Ad campaigns, the familiar triangle logo, and getting recycling into school curriculums are considered imperative to get people to take their little blue bins out to the curb each week.
Lori Braunstein, an environmental advocate in Cherry Hill, travels around South Jersey making presentations at town halls and showing documentaries like Trashed.
"There are the people, environmentalists and people just into the outdoors, who are always going to recycle," she said. "But there is everyone else, and that's who we really focus on. Recycling is the entry point. People relate to it; they feel good about it."
Even for those willing, the myriad types of packaging materials and plastics can make recycling confusing.
Braunstein's father, Don Rosenblit, 80, said he struggles to make sense of it all.

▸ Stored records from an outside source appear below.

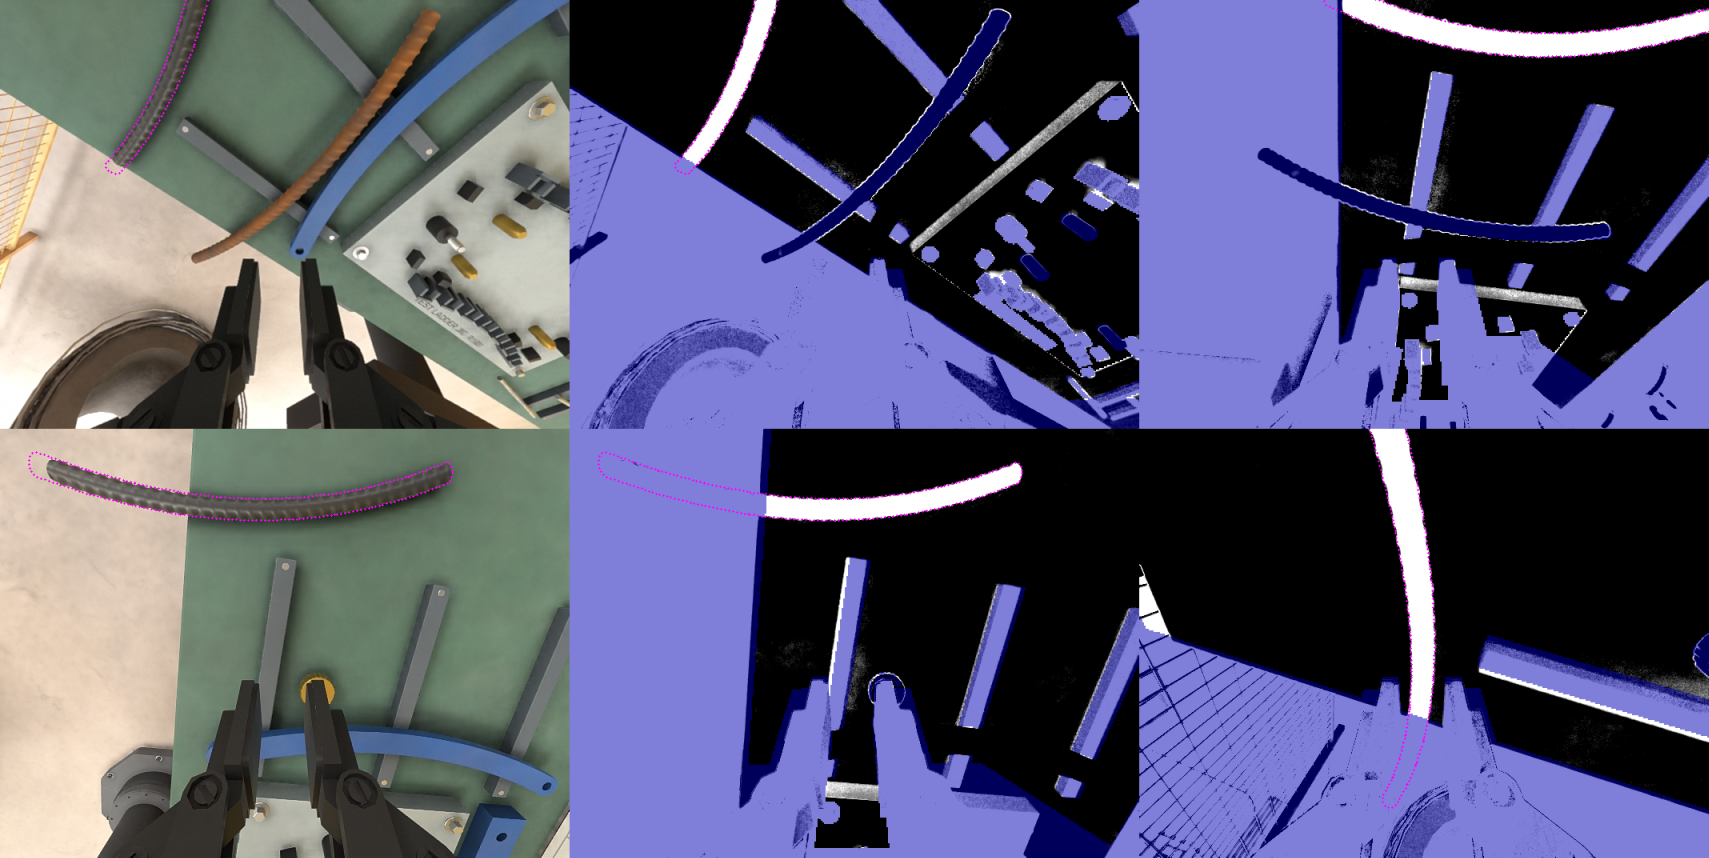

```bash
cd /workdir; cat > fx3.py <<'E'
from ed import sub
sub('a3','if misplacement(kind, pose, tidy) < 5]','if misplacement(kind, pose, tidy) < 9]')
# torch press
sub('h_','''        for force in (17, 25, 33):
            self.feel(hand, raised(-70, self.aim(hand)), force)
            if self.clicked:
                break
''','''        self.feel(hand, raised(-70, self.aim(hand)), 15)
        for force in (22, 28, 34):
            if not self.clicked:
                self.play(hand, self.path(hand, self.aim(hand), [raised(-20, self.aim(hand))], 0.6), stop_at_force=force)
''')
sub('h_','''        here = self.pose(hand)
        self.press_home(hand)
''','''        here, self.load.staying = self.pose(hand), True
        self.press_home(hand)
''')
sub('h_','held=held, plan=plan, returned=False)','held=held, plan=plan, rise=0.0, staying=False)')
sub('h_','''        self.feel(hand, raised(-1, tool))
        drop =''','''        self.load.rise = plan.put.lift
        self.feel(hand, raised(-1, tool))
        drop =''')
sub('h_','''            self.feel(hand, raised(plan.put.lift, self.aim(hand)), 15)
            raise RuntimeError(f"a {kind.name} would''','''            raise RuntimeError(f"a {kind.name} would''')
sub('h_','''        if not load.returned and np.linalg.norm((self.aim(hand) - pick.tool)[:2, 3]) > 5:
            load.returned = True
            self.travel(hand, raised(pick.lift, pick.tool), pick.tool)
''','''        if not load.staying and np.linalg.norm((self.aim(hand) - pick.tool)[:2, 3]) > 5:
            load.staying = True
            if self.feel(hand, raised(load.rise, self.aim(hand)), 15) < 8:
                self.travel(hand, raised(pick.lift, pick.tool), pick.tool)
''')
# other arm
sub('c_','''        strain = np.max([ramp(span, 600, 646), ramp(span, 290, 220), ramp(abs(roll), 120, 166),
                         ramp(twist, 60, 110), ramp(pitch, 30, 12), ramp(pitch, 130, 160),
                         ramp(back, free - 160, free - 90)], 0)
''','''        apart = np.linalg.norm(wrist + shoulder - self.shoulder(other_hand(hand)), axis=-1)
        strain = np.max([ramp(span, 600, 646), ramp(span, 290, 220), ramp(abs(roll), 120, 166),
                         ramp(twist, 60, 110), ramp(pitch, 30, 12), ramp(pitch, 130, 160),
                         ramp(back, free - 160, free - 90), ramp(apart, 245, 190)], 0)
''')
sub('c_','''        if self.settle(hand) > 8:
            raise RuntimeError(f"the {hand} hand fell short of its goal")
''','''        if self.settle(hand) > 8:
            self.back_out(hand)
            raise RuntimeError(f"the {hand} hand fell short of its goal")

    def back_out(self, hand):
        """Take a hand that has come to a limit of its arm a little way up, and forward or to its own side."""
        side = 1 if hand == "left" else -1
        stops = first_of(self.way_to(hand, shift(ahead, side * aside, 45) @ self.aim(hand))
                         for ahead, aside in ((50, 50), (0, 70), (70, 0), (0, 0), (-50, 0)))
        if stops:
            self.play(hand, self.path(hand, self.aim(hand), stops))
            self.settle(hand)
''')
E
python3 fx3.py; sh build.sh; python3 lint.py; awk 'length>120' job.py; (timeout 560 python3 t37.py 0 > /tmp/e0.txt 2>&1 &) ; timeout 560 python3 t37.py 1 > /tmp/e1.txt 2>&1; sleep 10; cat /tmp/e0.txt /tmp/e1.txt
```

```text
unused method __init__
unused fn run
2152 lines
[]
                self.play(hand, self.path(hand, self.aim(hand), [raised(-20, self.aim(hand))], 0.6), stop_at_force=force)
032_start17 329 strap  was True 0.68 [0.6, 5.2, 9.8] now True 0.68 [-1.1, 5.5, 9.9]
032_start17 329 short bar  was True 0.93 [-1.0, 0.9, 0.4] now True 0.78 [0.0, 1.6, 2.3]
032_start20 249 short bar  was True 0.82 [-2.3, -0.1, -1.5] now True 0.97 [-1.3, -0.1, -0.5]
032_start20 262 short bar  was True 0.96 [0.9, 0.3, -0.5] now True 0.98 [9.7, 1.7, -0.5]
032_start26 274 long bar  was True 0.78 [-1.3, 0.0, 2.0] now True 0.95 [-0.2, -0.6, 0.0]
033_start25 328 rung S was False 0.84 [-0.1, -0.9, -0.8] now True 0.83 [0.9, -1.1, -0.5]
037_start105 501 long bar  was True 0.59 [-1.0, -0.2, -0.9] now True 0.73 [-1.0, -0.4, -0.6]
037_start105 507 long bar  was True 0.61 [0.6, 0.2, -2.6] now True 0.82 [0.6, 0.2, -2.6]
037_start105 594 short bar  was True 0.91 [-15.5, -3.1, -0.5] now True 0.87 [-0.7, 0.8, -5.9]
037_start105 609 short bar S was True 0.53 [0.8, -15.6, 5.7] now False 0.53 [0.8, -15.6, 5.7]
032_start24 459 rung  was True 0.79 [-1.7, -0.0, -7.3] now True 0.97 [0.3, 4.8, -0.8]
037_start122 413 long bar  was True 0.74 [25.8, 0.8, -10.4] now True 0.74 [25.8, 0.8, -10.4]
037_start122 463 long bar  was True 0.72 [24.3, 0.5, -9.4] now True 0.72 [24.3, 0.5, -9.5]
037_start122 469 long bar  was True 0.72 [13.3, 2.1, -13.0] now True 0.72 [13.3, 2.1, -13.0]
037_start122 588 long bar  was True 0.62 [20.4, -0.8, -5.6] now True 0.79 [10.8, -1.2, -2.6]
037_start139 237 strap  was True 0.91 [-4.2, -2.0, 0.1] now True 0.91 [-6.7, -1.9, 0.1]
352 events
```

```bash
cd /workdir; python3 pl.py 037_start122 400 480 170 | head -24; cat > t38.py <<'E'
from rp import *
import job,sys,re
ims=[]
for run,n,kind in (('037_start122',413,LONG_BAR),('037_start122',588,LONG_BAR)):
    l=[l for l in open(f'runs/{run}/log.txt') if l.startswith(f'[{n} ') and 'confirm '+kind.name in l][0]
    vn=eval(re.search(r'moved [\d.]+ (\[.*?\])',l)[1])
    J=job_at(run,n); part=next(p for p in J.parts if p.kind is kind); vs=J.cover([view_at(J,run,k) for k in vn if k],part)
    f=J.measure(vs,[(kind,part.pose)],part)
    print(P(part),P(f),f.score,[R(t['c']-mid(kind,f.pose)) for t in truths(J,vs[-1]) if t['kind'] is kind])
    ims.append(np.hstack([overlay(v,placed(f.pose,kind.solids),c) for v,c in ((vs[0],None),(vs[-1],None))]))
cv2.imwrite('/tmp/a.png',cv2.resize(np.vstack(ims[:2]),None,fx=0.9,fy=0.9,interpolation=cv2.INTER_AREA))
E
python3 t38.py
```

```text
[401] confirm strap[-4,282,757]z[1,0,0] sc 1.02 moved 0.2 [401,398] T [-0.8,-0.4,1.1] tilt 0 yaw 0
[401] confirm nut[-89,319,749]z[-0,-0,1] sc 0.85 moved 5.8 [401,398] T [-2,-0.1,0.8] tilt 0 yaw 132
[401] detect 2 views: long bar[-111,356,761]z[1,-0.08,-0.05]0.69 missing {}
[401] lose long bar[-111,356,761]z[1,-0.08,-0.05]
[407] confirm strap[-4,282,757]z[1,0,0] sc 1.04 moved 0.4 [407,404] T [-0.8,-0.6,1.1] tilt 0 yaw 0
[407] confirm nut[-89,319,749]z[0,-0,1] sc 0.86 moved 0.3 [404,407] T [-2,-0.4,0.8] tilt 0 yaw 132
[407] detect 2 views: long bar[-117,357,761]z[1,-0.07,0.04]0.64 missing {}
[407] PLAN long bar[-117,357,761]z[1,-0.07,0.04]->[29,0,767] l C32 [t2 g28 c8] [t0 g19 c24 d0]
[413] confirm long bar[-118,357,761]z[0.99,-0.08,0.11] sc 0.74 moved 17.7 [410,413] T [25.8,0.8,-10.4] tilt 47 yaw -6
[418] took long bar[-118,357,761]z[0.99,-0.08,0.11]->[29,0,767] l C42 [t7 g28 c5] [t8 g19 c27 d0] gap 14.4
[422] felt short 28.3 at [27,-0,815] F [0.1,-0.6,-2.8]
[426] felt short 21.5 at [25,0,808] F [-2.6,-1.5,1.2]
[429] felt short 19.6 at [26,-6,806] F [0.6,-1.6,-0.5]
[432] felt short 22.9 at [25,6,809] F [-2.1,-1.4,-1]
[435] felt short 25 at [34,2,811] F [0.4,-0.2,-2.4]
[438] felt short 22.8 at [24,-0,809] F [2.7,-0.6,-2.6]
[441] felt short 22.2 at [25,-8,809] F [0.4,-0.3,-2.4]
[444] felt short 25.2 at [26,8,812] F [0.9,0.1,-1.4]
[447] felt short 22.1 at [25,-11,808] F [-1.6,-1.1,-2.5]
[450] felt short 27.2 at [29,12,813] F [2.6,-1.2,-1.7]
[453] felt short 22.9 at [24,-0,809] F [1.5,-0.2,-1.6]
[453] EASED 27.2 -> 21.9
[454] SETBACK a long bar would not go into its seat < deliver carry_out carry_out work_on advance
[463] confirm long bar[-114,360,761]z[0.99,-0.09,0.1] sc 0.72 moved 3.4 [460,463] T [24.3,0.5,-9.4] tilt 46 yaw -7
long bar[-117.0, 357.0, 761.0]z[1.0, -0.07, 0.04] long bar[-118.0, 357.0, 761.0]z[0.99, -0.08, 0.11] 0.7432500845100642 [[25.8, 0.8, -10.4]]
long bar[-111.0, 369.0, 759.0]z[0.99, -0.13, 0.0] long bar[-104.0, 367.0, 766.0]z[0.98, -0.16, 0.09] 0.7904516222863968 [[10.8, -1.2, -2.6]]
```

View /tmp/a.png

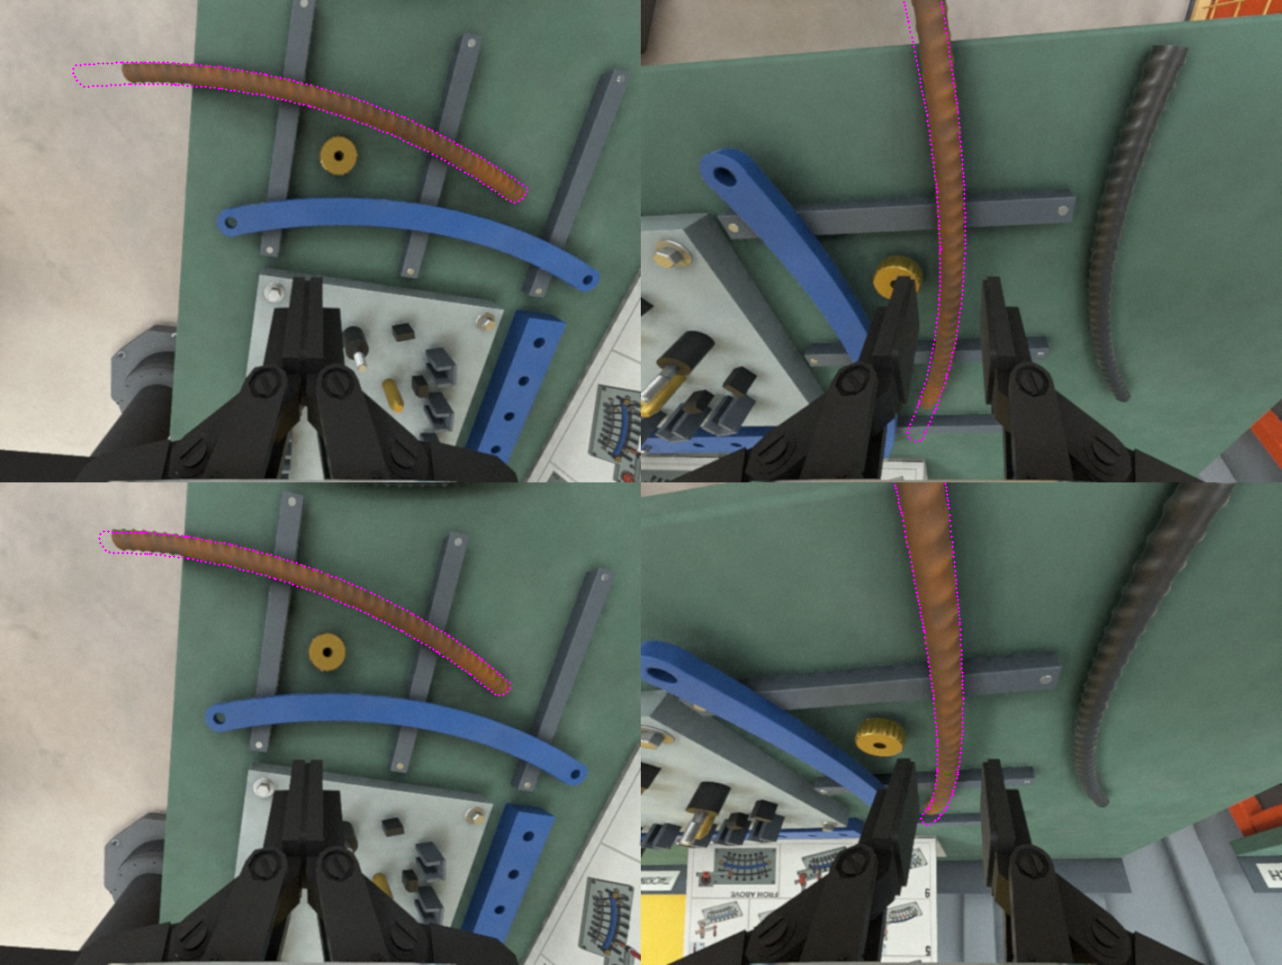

"Do I put the plastic in from the strawberries and blueberries?" he asked. "My daughter tells me, but I keep forgetting."
Over the last few years, there have been signs New Jersey could be turning itself around.
In 2008, the Legislature reinstated the tax on dumping, which now generates $22 million a year for recycling education and infrastructure improvement.
And recycling firms have been upgrading their equipment, switching to so-called single-stream programs, which don't require people to separate bottles and papers and which are believed to increase the propensity to recycle.
Single stream has become standard practice across much of the country. But some New Jersey recyclers, once pioneers in the industry, are using equipment more than two decades old, said Marie Kruzan, executive director of the Association of New Jersey Recyclers, an industry group.
Currently, only 141 out of New Jersey's almost 600 towns and cities have single-stream programs, according to the group.
ReCommunity, a recycling firm with operations in 10 states, converted two plants in Camden and Morris Counties to take mixed recyclables within the last three years and said recycling rates in those areas had increased by up to 40 percent.
"That's the way the industry is going," regional manager Bob Anderson said. "I believe the state of New Jersey will be converted to single stream within two years."
Some impact is already evident. Between 2005 and 2009, the recycling rate climbed 3 percentage points.
But recycling is already moving on to its next evolution.
Trash disposal and recycling in the United States is paid for entirely by taxpayers, but in Europe, where recycling rates are considerably higher, the process is subsidized by a levy on the consumer-products industry, Hershkowitz said.
States such as California and Washington are considering similar models, which, if passed, could mean a sort of sea change of the sort seen in New Jersey in the late 1980s.
Not that Hershkowitz is holding his breath.
"The corporations have lobbied aggressively to prevent that," he said.